The bearing of the hotel guests suggested absolute ignorance of one another's existence. The Colonels, as I have said in a previous chapter, were exceptions, but even they held intercourse only without the hotel walls. Day after day, month after month, year after year as we were told, these men had fed together, yet we never saw them betray even the most cursory interest in one another. They entered and departed without revealing, by word or look, cognisance of another human being's presence. Could one imagine a dozen men of any other nationality thus maintaining the same indifference over even a short period? I hope future experience will prove me wrong, but in the meantime my former conception of the French as a nation overflowing with bonhomie and camaraderie is rudely shaken.

The day of the year would have passed without anything to distinguish it from its fellows had not the proprietor, who, by the way, was a Swiss, endeavoured by sundry little attentions to reveal his goodwill. Oysters usurped the place of the customary hors d'oeuvres at breakfast, and the meal ended with café noir and cognac handed round by the deferential Iorson as being "offered by the proprietor," who, entering during the progress of the déjeûner, paid his personal respects to his clientèle.
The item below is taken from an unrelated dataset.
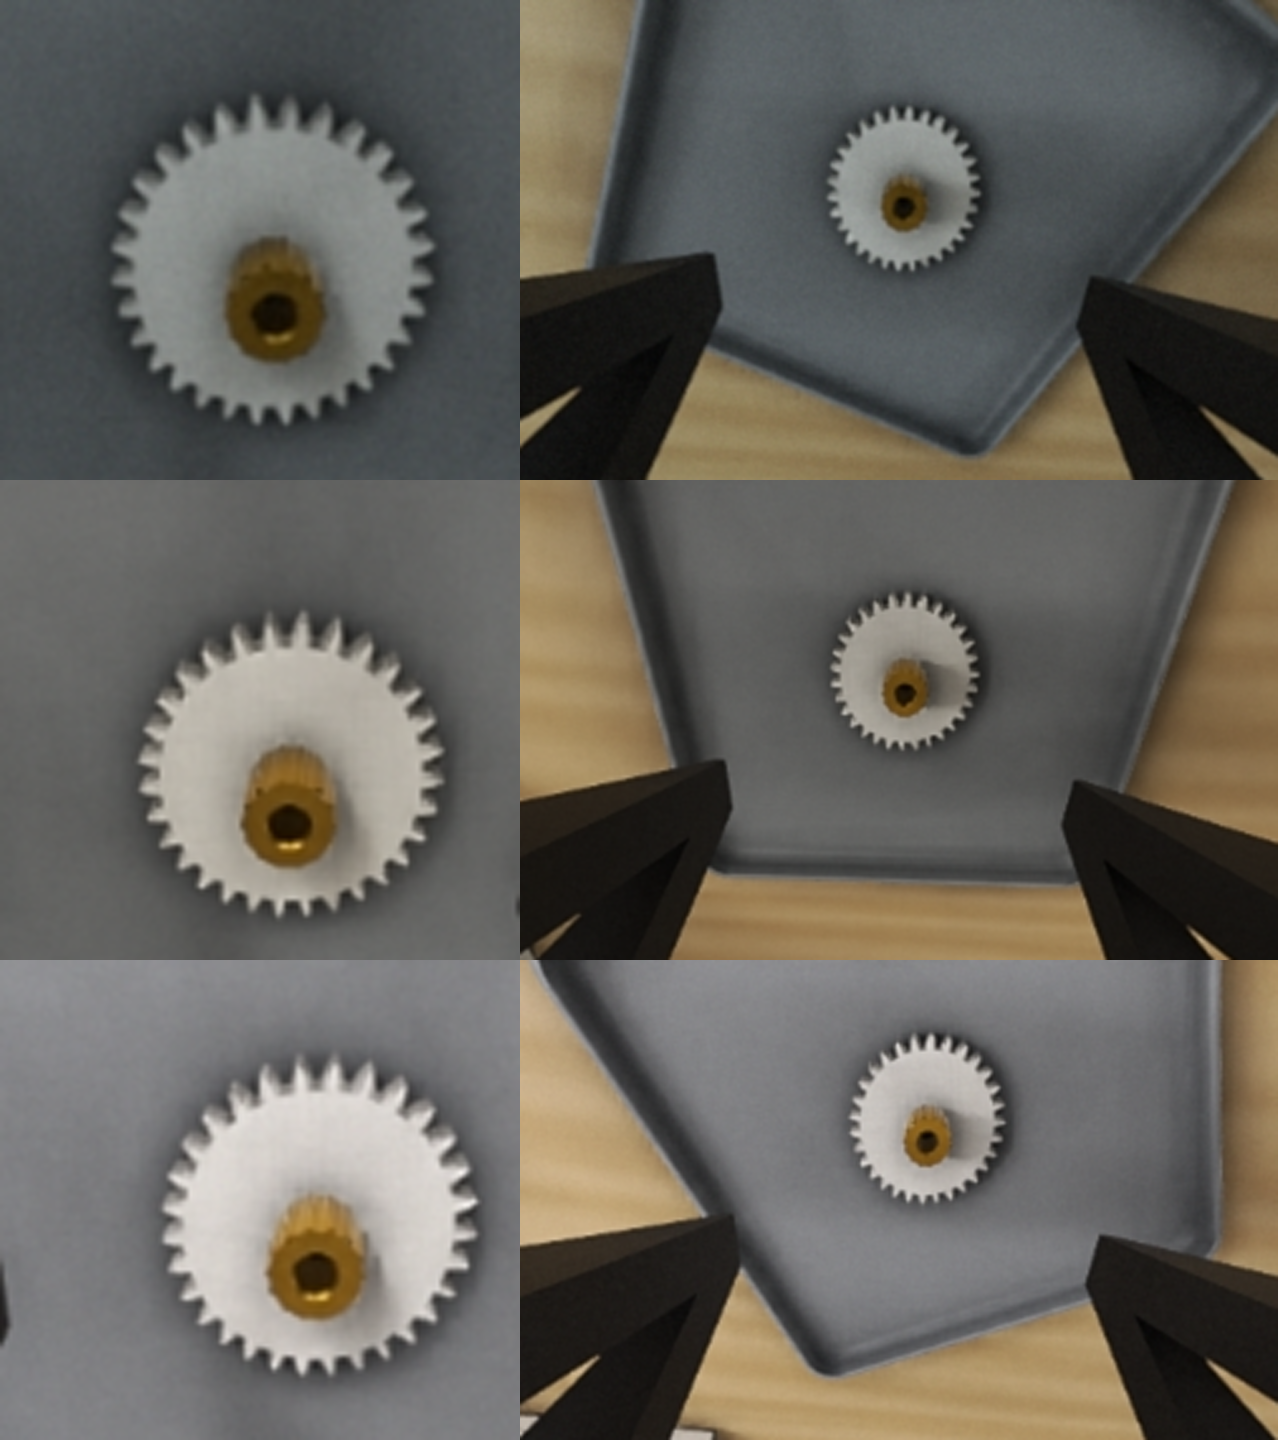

The afternoon brought us a charming discovery. We had a boy guest with us at luncheon, a lonely boy left at school when his few compatriots—save only the two Red-Cross prisoners—had gone home on holiday. The day was bright and balmy; and while strolling in the park beyond the Petit Trianon, we stumbled by accident upon the hameau, the little village of counterfeit rusticity wherein Marie Antoinette loved to play at country life.

Following a squirrel that sported among the trees, we had strayed from the beaten track, when, through the leafless branches, we caught sight of roofs and houses and, wandering towards them, found ourselves by the side of a miniature lake, round whose margin were grouped the daintiest rural cottages that monarch could desire or Court architect design.

History had told us of the creation of this unique plaything of the capricious Queen, but we had thought of it as a thing of the past, a toy whose fragile beauty had been wrecked by the rude blows of the Revolution. The matter-of-fact and unromantic Baedeker, it is true, gives it half a line. After devoting pages to the Château, its grounds, pictures, and statues, and detailing exhaustively the riches of the Trianons, he blandly mentions the gardens of the Petit Trianon as containing "some fine exotic trees, an artificial lake, a Temple of Love, and a hamlet where the Court ladies played at peasant life."